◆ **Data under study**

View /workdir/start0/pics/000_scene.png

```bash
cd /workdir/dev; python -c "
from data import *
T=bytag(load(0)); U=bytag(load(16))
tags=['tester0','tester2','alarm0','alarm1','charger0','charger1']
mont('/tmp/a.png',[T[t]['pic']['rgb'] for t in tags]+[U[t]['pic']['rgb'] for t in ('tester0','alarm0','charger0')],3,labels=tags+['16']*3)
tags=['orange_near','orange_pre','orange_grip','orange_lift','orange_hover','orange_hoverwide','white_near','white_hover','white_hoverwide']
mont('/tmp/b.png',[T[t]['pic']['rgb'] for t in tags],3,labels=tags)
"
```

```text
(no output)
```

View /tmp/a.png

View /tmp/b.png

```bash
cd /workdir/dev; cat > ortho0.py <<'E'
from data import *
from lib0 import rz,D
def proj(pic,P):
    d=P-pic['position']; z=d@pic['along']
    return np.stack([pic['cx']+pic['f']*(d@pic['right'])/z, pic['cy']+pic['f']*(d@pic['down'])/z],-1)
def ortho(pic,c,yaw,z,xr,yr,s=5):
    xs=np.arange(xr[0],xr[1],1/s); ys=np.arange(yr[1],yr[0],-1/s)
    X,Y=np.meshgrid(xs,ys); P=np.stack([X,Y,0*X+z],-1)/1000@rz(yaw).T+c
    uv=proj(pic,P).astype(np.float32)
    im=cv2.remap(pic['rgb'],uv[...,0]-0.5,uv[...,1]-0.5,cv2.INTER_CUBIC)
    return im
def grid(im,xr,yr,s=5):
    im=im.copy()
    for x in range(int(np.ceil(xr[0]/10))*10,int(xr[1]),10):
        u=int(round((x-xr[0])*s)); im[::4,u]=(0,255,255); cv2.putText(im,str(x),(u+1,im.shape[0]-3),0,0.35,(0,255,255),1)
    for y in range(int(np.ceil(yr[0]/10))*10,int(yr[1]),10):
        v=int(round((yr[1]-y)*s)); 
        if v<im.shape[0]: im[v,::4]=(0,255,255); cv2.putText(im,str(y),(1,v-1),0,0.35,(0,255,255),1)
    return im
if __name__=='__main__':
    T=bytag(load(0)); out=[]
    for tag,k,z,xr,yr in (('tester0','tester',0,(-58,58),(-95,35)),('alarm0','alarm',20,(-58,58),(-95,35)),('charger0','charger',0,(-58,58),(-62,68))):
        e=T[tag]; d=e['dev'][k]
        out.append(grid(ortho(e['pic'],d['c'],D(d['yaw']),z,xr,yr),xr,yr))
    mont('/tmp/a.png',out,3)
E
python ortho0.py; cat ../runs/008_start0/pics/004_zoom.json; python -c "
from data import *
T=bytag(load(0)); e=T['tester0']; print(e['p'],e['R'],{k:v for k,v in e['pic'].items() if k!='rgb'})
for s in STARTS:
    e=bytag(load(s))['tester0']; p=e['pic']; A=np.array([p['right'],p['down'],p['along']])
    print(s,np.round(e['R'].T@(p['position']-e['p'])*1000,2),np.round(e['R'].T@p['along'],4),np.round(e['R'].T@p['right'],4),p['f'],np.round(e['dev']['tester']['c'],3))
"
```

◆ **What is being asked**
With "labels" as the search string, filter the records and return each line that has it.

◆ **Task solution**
mont('/tmp/a.png',[T[t]['pic']['rgb'] for t in tags]+[U[t]['pic']['rgb'] for t in ('tester0','alarm0','charger0')],3,labels=tags+['16']*3)
mont('/tmp/b.png',[T[t]['pic']['rgb'] for t in tags],3,labels=tags)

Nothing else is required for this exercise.